On that point Jordan agreed, affirming that negotiations would resume on Tuesday.

Bigger picture

Of the $304 million it asked for, the district says, thus far, it can only count on $83 million.

This is how it breaks down:

$16 million from district savings.
$15 million from improved local tax collections.
$50 million will come from the city, but the exact source of that money is still a point of disagreement between the mayor and City Council.
$2 million from the state increasing its basic education funding.

According to a deal reached in Harrisburg in June, another $45 million from the state is contingent on the Pennsylvania Secretary of Education deciding that the Philadelphia School District has adopted a ‘reform’ agenda.

Gov. Corbett has maintained, despite objections from some Philadelphia lawmakers, that his definition of adequate reform has always included major concessions from the PFT.

On this point, Randi Weingarten, president of the American Federation of Teachers, addressed Philadelphia teachers Monday night, saying the PFT has the support of the 1.5 million nationwide members.

“The entire country is watching Philadelphia right now,” Weingarten said in the press conference afterwards. “It is a mockery to ‘talk the talk’ about education being ‘important’ and then to see the facts on the ground in Philadelphia.”

Weingarten specifically called out Philadelphia Mayor Michael Nutter and the School Reform Commission for not trying harder to pressure Corbett into releasing the $45 million in the short-term and creating a fair-funding formula in the long-term.

“The debate that they are actually asking the city of Philadelphia to have is a race to the bottom,” said Weingarten. “They’re actually asking teachers to take pay cuts because they refuse to ask for real funding for kids in this city.”

Mayor Nutter has said that he dislikes the state’s current funding package, but that the city is powerless to challenge its terms. Nutter says he wasn’t a part of the last-minute budget deal cut at the close of the legislative session and that he found out about it by “reading it on a blog.”

Teacher reactions

The most unifying point among the members surveyed outside of the Liacouras Center was on refusing to cut salaries.

“I’ve given back plenty,” said Melissa Dunne, a special education teacher at Harding Middle School in Northeast Philadelphia. “I provide for my students. I buy them clothes. I buy them food. I give back a lot that I take from my own family to make sure that my kids in school have what they need.”

Although she wasn’t thrilled with the idea, Dunne joined with other teachers who said they’d be willing to make health-care concessions.

Not all agreed, though.

Health and phys-ed teacher Michael Schieber stood outside the Liacouras Center with a large sign that demanded “no concessions.”

The six-year teaching vet said that cuts to health care would hurt teachers’ ability to repay debts owed on student loans. Ultimately, he said, concessions will only further drive talent from Philly’s public schools.

“Everybody started looking for jobs outside the district,” said Schieber, who teaches at Bodine High School for international affairs.

Some PFT members balked at the idea that the union should cooperate in opening the schools at all.

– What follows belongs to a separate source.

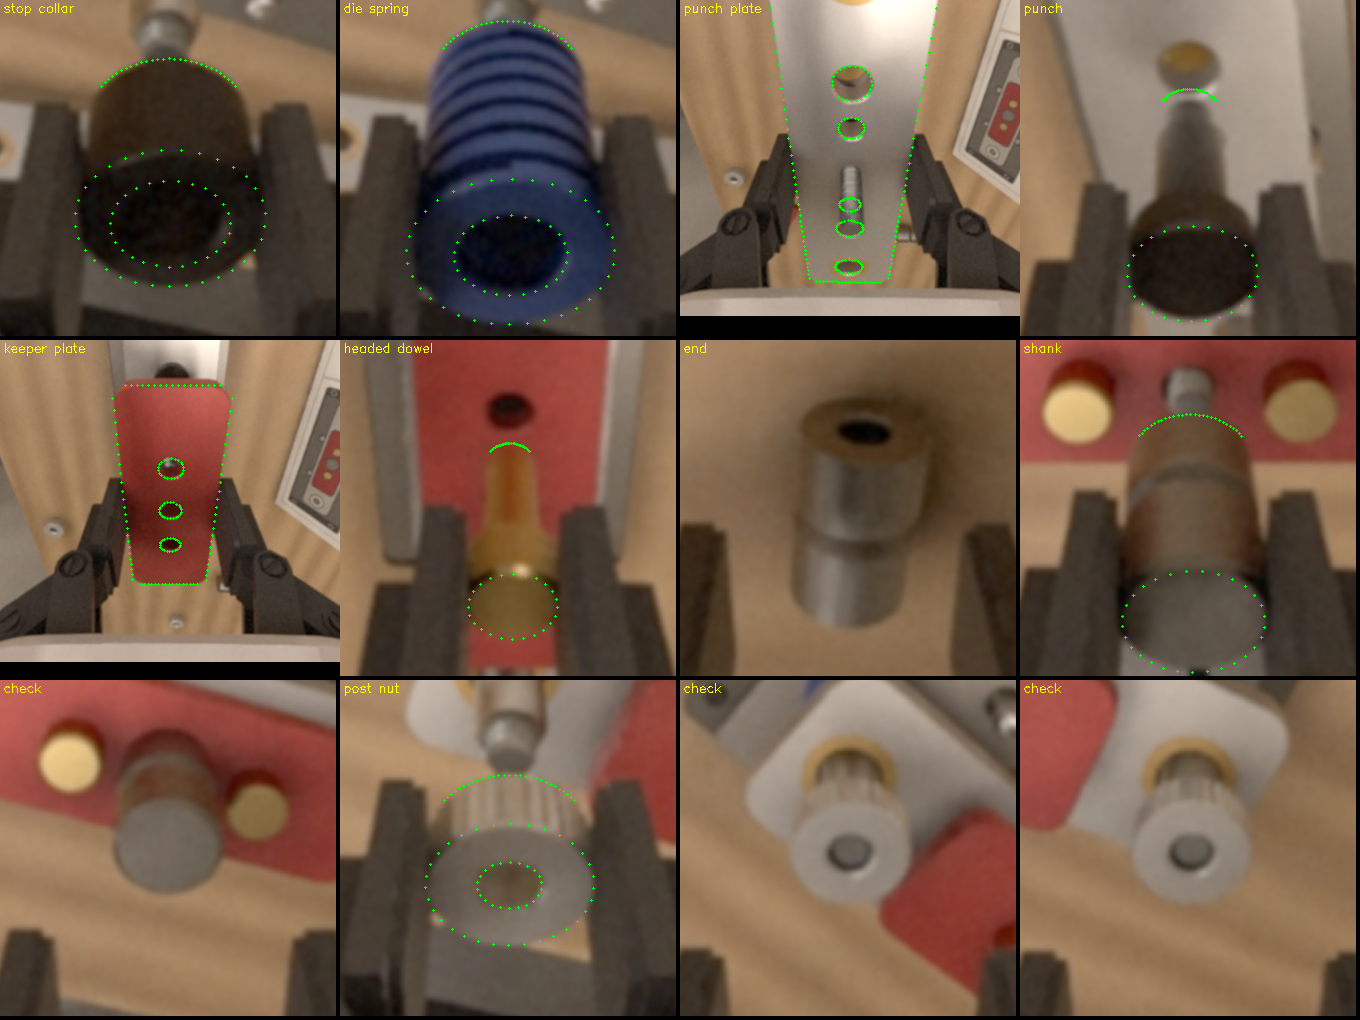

“This evening was a complete farce,” said Michelle Racca, former guidance counselor at Franklin Learning Center

After 20 years in the district she was one of the 3,800 employees laid off in June.

She still doesn’t have her job back and now says she feels let down by the union’s decision to go back to work while her future remains uncertain:

“I don’t believe if we are ‘one union,’ as they claim, that we should have schools starting.”

Jordan said that a strike at this point would be “inappropriate for children and families.”

If teachers were to strike, the same state law that set up the School Reform Commission would give the Pennsylvania Secretary of Education the power to revoke the teaching certificates of individual teachers.

Union spokesman George Jackson pointed out that laid-off employees like Racca would not run that risk in a strike.

Monday’s meeting did little to dispel the dark cloud of anxiety and uncertainty that’s shrouded the school system all summer.

“Things could get ugly in the next few months,” said Chris Palmer, teacher at Bartram High School, “or maybe in the next few weeks.”